Romaine Lettuce Salad
Nutritional values
(Percentage of daily recommendation)
Calorie | 543 cal. | (26 %) | ||
Protein | 12.73 g | (13 %) | ||
Fat | 50.28 g | (43 %) | ||
Carbohydrates | 15.89 g | (11 %) | ||
Sugar added | 0 g | (0 %) | ||
Roughage | 3.32 g | (11 %) |
Vitamin A | 1,447.3 mg | (180,913 %) | ||
Vitamin D | 0.92 μg | (5 %) | ||
Vitamin E | 5.52 mg | (46 %) | ||
Vitamin B₁ | 0.19 mg | (19 %) | ||
Vitamin B₂ | 0.32 mg | (29 %) | ||
Niacin | 4.68 mg | (39 %) | ||
Vitamin B₆ | 0.16 mg | (11 %) | ||
Folate | 236.29 μg | (79 %) | ||
Pantothenic acid | 0.36 mg | (6 %) | ||
Biotin | 2.97 μg | (7 %) | ||
Vitamin B₁₂ | 0.73 μg | (24 %) | ||
Vitamin C | 10.72 mg | (11 %) | ||
Potassium | 464.85 mg | (12 %) | ||
Calcium | 184 mg | (18 %) | ||
Magnesium | 31.4 mg | (10 %) | ||
Iron | 2.61 mg | (17 %) | ||
Iodine | 31.56 μg | (16 %) | ||
Zinc | 0.83 mg | (10 %) | ||
Saturated fatty acids | 8.06 g | |||
Cholesterol | 90.6 mg |
Ingredients
- Ingredients
- 2 slices Wheat bread (or dark bread)
- 2 garlic cloves
- 6 Tbsps vegetable oil
- 1 large Romaine lettuce (about 500 grams)
- 2 very fresh eggs
- 100 milliliters olive oil (Extra-virgin)
- 3 Tbsps lemon juice
- salt
- freshly ground pepper
- 2 Anchovy fillet
- 30 grams Parmesan (for garnish)
Preparation steps
Remove crust from bread. Peel and chop garlic. Heat oil in a pan, add bread and toast over medium heat until golden brown. Towards the end of toasting add garlic.

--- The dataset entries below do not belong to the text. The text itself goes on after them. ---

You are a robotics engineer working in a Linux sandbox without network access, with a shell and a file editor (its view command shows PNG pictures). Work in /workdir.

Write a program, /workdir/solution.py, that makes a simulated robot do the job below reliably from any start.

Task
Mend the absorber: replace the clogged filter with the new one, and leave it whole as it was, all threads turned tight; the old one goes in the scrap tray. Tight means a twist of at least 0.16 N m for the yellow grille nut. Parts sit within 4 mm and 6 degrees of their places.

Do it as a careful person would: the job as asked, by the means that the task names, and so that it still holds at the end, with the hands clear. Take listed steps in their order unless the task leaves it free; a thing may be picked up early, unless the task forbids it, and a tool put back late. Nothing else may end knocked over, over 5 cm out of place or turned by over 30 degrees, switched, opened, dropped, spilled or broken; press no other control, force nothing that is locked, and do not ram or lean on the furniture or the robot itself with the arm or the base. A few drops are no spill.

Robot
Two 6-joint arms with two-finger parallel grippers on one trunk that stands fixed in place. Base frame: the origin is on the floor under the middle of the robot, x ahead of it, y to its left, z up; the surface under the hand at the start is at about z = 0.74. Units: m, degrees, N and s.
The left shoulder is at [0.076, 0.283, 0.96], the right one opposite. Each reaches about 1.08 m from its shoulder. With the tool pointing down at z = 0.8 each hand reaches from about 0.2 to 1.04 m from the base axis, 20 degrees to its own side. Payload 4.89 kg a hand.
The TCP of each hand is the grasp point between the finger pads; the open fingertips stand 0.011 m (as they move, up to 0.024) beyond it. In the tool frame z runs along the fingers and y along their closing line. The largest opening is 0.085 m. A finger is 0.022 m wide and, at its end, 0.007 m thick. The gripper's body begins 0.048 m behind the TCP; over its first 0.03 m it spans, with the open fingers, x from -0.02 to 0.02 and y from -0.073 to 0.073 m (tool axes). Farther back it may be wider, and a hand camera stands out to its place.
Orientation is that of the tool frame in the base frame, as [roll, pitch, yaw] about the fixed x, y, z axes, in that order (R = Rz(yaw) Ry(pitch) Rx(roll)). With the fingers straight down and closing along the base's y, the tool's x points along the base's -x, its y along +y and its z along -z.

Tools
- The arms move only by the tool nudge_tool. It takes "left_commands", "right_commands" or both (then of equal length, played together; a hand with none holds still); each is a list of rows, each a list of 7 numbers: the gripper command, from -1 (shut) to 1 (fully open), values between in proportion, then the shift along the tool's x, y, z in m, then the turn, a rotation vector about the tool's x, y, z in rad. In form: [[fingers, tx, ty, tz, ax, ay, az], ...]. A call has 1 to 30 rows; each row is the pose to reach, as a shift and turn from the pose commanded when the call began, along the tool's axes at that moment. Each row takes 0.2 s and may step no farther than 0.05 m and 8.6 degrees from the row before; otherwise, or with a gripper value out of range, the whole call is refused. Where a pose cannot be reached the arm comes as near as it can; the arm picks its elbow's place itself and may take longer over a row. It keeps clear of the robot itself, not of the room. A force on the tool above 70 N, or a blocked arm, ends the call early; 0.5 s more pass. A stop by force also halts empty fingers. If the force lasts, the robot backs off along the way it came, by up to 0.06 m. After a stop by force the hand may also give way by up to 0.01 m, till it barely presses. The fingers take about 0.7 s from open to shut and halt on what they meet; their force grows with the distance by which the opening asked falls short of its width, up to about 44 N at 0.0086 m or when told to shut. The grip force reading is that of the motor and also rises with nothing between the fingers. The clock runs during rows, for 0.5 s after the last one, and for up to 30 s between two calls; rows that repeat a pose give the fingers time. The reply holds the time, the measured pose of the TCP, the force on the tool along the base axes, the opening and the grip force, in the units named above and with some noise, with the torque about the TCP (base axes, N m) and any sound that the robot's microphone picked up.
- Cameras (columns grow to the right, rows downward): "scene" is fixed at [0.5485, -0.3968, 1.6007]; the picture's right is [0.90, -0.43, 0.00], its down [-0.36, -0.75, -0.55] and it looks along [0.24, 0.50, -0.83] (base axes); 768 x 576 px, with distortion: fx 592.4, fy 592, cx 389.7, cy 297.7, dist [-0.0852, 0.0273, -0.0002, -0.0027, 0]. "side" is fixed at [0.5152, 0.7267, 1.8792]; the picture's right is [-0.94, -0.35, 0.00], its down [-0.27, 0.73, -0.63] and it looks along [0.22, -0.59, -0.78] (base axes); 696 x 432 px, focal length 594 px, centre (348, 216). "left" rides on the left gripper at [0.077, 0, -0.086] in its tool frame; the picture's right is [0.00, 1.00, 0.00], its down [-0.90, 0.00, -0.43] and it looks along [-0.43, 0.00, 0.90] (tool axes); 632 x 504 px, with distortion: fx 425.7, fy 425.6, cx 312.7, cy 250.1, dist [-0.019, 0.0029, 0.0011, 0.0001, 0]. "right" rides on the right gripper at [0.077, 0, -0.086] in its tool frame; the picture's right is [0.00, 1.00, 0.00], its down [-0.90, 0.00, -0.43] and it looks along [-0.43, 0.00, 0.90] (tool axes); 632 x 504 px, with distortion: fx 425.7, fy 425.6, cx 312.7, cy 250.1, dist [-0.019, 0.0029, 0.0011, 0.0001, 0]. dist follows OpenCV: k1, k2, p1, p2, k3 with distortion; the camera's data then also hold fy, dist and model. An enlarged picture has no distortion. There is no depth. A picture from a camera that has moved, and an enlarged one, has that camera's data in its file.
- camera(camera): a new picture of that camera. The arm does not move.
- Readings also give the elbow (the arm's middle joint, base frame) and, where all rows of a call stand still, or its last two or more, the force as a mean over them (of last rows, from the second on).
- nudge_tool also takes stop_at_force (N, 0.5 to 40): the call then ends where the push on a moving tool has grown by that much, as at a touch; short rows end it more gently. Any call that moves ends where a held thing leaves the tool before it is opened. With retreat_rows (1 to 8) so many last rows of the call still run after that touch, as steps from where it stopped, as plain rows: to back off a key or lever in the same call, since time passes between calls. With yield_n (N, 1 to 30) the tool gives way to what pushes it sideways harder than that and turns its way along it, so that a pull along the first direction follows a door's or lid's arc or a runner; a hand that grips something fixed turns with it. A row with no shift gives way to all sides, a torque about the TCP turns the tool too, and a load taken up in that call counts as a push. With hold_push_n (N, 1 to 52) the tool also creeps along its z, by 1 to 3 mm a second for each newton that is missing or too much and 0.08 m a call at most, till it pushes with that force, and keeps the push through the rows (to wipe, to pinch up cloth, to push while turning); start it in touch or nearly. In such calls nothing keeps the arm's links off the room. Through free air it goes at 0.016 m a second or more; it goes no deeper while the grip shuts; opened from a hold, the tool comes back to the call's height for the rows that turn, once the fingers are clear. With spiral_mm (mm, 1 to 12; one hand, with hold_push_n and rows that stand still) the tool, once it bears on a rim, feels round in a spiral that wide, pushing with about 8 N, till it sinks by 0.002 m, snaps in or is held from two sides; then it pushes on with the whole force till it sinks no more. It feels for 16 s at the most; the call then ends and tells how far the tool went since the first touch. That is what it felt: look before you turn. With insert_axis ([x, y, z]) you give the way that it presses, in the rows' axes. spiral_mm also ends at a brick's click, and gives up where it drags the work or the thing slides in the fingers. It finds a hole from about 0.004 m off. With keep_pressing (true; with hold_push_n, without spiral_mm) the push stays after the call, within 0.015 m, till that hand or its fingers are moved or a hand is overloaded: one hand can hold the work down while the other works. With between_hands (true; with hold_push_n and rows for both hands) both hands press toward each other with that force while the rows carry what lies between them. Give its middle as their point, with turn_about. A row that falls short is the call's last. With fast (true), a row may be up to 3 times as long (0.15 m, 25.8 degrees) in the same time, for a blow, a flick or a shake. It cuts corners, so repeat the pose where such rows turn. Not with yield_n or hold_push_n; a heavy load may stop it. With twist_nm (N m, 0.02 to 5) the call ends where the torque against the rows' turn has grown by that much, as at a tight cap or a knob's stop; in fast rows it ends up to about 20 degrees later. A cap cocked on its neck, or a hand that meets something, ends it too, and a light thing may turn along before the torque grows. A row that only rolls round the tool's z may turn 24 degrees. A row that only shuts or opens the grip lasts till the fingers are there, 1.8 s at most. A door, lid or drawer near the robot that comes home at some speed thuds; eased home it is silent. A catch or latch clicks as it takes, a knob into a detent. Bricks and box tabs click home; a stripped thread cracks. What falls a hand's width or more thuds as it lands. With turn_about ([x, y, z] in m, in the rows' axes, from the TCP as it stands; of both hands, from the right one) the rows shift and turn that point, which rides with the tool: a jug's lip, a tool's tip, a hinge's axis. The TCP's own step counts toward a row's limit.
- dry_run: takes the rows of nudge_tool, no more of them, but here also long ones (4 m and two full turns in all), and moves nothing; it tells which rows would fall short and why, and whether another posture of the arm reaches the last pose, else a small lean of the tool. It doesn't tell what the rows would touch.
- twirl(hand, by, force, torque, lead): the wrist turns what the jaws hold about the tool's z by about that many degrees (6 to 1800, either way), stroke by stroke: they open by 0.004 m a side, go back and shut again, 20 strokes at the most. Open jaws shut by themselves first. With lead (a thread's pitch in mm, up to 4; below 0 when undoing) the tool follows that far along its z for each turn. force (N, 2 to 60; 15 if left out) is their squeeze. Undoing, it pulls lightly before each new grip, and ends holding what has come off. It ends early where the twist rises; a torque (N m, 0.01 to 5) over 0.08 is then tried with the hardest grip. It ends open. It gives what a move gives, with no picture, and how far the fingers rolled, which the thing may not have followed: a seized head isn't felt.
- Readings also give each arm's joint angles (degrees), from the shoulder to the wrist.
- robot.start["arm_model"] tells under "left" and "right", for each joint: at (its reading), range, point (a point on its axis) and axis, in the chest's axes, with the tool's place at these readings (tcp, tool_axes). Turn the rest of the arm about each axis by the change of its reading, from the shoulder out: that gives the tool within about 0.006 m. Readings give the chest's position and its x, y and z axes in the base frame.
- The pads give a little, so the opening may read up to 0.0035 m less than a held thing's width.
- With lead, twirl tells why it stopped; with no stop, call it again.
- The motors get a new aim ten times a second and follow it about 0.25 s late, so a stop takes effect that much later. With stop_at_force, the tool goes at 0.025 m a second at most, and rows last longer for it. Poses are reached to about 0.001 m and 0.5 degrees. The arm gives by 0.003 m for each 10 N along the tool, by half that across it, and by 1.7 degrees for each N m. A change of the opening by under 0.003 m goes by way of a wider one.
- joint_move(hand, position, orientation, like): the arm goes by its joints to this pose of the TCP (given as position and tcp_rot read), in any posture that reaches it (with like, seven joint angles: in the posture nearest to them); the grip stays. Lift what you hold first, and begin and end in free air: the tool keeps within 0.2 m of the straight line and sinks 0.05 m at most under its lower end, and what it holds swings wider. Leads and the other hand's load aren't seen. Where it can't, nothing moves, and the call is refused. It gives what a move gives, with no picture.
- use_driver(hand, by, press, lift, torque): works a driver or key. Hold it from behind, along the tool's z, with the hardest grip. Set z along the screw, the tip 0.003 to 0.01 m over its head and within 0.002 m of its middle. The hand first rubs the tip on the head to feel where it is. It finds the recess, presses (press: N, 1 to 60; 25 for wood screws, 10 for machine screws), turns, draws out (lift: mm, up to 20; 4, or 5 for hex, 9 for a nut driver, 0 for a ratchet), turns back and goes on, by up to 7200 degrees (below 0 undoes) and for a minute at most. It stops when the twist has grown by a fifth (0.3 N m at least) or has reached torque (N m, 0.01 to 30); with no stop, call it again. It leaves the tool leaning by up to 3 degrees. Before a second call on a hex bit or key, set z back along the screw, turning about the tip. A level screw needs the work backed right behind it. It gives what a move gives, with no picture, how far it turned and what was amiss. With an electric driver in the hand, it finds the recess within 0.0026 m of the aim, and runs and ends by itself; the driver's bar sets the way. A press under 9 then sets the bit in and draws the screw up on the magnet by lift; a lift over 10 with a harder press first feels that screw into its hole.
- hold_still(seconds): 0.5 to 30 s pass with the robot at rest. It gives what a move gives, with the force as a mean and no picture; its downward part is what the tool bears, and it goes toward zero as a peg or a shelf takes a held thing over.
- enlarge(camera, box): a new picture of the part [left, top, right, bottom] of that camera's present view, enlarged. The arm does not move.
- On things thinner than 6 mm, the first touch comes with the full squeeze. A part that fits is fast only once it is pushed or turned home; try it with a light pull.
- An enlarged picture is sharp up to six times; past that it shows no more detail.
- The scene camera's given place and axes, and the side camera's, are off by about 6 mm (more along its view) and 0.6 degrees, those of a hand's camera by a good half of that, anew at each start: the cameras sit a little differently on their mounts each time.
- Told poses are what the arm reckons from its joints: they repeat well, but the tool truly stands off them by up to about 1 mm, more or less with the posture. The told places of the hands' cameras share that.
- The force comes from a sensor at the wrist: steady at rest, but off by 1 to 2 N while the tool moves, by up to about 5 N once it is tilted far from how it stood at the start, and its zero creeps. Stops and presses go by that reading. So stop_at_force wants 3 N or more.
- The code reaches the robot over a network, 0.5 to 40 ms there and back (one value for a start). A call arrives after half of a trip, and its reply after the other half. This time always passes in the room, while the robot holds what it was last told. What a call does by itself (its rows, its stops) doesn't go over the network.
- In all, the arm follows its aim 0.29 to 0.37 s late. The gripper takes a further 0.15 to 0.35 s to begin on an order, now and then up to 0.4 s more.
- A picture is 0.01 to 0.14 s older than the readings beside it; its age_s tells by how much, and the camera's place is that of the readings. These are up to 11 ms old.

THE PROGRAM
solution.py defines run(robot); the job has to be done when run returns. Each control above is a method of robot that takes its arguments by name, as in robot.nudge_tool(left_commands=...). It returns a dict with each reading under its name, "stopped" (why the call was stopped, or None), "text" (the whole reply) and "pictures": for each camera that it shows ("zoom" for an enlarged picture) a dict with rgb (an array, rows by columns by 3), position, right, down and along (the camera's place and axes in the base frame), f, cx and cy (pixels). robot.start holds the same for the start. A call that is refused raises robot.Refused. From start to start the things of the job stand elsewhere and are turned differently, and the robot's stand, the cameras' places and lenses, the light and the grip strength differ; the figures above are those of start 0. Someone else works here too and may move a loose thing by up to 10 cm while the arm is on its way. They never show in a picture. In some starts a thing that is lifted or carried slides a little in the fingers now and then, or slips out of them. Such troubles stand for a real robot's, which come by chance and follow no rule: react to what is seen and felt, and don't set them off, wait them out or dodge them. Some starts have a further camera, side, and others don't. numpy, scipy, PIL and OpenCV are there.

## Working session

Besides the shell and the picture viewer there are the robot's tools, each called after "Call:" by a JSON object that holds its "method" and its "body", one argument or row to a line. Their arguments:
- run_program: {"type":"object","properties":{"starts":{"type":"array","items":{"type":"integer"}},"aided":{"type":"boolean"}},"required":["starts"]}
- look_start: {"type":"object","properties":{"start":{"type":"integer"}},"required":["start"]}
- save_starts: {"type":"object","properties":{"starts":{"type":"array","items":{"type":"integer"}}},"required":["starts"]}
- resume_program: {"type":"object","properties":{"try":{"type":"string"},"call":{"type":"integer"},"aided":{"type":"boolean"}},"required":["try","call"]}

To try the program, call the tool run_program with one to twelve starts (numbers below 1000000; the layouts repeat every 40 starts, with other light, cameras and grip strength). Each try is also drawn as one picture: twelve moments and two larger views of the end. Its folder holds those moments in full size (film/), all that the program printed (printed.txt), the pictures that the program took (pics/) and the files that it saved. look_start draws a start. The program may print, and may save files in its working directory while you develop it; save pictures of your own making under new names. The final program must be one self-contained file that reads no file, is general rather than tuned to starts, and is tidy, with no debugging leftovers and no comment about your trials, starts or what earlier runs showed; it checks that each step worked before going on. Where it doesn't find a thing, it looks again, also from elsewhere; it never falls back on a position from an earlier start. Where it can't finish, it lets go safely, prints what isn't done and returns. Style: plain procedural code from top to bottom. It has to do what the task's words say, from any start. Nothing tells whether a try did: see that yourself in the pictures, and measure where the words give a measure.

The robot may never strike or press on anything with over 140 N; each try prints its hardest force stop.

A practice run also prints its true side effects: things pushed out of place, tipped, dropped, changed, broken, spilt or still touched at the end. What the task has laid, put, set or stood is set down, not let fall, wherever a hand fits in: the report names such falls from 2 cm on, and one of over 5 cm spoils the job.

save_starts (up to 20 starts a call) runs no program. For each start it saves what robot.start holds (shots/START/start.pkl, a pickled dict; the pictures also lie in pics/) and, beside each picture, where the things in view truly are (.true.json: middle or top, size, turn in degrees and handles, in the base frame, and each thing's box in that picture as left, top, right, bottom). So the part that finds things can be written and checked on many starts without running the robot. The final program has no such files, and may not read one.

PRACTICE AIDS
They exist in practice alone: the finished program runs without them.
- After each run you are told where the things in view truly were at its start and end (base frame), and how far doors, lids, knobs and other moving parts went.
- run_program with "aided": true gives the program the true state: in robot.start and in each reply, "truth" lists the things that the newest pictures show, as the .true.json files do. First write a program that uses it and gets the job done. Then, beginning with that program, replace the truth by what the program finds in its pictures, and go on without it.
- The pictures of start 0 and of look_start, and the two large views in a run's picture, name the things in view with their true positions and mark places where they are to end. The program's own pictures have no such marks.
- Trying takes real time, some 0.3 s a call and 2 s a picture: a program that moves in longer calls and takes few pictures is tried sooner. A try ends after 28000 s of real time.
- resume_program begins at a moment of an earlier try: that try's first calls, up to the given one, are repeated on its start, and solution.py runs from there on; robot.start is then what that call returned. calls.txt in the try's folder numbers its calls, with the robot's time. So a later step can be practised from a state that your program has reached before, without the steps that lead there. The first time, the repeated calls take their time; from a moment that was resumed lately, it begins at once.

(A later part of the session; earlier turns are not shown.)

Rinse romaine lettuce, trim and thoroughly drain or spin dry. Cut leaves into 2 cm (approximately 1 inch) wide strips.
Bring a small saucepan of water to boil. Pierce eggs and add to the saucepan for about 1 minute. Remove from the saucepan, rinse with cold water, remove from shell and place eggs directly into a bowl.
Gradually whisk olive oil and lemon juice in a bowl and then season with salt and pepper. Mix prepared ingredients with lemon juice mixture in a large bowl. Rinse anchovy with cold water, pat dry and chop finely, mix with the salad. Serve with grated Parmesan and halved bread slices.